Die künstlerische oder seelische Komponente von Musik kommt in der Schulmusik m.E. generell zu kurz. Ich frage mich auch, ob die standardisierte Musikausbildung - wie sie für Schulmusiker üblich ist - hier nicht grundlegend korrigiert werden muß. Das Spielen (oder spielerische Umgehen) mit Tönen, das Experimentieren mit Klängen oder das Improvisieren mit den gelernten Bausteinen unserer Musikkultur muß wieder neu gelehrt, nicht nur gelernt werden, damit Kinder und Jugendliche das Zweckfreie und Spielerische, vielleicht auch scheinbar Formlose und “Ungeleitete” an Musik neu entdecken.
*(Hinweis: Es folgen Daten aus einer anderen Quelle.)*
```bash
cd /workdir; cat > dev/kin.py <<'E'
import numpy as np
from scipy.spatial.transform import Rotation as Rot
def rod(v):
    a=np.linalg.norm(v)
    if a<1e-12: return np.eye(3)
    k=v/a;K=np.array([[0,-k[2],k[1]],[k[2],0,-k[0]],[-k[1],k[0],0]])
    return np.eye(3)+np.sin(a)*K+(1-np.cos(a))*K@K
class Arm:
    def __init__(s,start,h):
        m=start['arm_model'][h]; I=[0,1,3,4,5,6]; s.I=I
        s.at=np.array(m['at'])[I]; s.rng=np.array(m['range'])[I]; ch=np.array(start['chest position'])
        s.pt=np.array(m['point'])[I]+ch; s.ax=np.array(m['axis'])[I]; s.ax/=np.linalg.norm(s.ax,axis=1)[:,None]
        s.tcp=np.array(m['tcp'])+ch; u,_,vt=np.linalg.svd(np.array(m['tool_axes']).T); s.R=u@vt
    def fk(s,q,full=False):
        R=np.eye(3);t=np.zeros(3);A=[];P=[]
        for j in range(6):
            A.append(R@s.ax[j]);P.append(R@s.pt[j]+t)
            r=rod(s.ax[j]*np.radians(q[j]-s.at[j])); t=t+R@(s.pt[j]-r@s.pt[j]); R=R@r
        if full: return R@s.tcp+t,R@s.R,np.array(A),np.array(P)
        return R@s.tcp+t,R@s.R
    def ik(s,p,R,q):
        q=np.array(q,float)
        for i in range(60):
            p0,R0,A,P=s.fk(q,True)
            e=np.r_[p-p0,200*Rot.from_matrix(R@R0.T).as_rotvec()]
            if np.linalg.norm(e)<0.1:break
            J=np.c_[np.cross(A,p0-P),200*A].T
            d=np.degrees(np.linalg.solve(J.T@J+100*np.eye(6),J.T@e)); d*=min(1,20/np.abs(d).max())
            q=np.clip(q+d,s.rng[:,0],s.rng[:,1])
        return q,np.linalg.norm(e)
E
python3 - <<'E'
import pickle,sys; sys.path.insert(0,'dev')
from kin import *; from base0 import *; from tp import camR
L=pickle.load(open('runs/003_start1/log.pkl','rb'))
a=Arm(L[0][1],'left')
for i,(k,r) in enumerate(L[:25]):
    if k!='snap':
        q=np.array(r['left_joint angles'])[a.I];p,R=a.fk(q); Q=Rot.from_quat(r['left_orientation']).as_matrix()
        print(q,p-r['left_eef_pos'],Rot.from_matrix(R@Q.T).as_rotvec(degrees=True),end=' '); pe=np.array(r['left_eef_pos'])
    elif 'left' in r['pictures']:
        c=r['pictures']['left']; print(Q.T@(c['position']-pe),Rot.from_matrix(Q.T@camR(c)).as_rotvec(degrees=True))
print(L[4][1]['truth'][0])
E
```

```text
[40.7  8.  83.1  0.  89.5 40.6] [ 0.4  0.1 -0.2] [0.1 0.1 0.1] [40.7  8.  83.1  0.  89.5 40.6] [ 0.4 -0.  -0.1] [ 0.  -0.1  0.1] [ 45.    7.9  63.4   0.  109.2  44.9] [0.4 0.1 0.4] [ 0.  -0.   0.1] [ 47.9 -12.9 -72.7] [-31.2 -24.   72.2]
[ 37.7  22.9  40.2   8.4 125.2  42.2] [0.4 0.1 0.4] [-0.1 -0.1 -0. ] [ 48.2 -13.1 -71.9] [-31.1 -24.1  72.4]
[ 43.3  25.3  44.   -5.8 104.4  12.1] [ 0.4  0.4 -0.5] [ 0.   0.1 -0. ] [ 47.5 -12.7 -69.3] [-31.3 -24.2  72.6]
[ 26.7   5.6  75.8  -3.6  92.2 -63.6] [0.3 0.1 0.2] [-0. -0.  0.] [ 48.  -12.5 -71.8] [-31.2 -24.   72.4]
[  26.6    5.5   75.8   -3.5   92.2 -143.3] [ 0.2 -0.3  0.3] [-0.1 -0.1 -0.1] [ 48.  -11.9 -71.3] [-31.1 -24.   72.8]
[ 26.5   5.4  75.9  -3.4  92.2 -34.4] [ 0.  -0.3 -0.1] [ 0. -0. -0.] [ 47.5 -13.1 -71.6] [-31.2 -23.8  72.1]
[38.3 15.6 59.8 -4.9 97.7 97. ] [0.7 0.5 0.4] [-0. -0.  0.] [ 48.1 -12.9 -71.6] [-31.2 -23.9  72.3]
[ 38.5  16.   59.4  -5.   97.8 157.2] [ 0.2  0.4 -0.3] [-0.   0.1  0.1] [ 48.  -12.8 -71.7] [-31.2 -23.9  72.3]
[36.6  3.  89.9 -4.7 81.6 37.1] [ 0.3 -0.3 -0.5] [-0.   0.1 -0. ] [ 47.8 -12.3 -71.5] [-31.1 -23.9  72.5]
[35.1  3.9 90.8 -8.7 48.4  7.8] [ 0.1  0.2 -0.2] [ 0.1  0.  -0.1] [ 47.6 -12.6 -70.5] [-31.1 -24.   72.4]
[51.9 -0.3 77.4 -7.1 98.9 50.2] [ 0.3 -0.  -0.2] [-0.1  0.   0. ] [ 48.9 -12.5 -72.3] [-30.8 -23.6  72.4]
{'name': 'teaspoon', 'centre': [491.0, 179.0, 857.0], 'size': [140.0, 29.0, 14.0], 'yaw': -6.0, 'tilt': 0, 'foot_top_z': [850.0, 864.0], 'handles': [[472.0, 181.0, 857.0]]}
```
Dazu gehört Vielfalt im Angebot pädagogischer Lehre. Dazu gehören Musizierende aller Richtungen und vor allem Praktiker. Musiker mit pädagogischen Ambitionen genauso wie Pädagogen mit musikalischen Ambitionen. Und alle im steten Austausch miteinander. Ein zentral gesteuertes Ausbildungssystem (Staatliche Musikschulen etwa) kann vermutlich diese Vielfalt kaum leisten. Besonders nicht in Zeiten, wo Musiklehrer, Dozenten und Referenten eher “eingespart” als eingesetzt werden.

Eine Zusammenarbeit von Kulturschaffenden, Eltern und Pädagogen wäre hier vielleicht eine neue Lösung. Aber ohne Unterstützung einer basisorientierten Kulturpolitik sehe ich kaum eine Chance für eine mehr auf Kinder und Jugendliche orientierte musikalische Umwelt.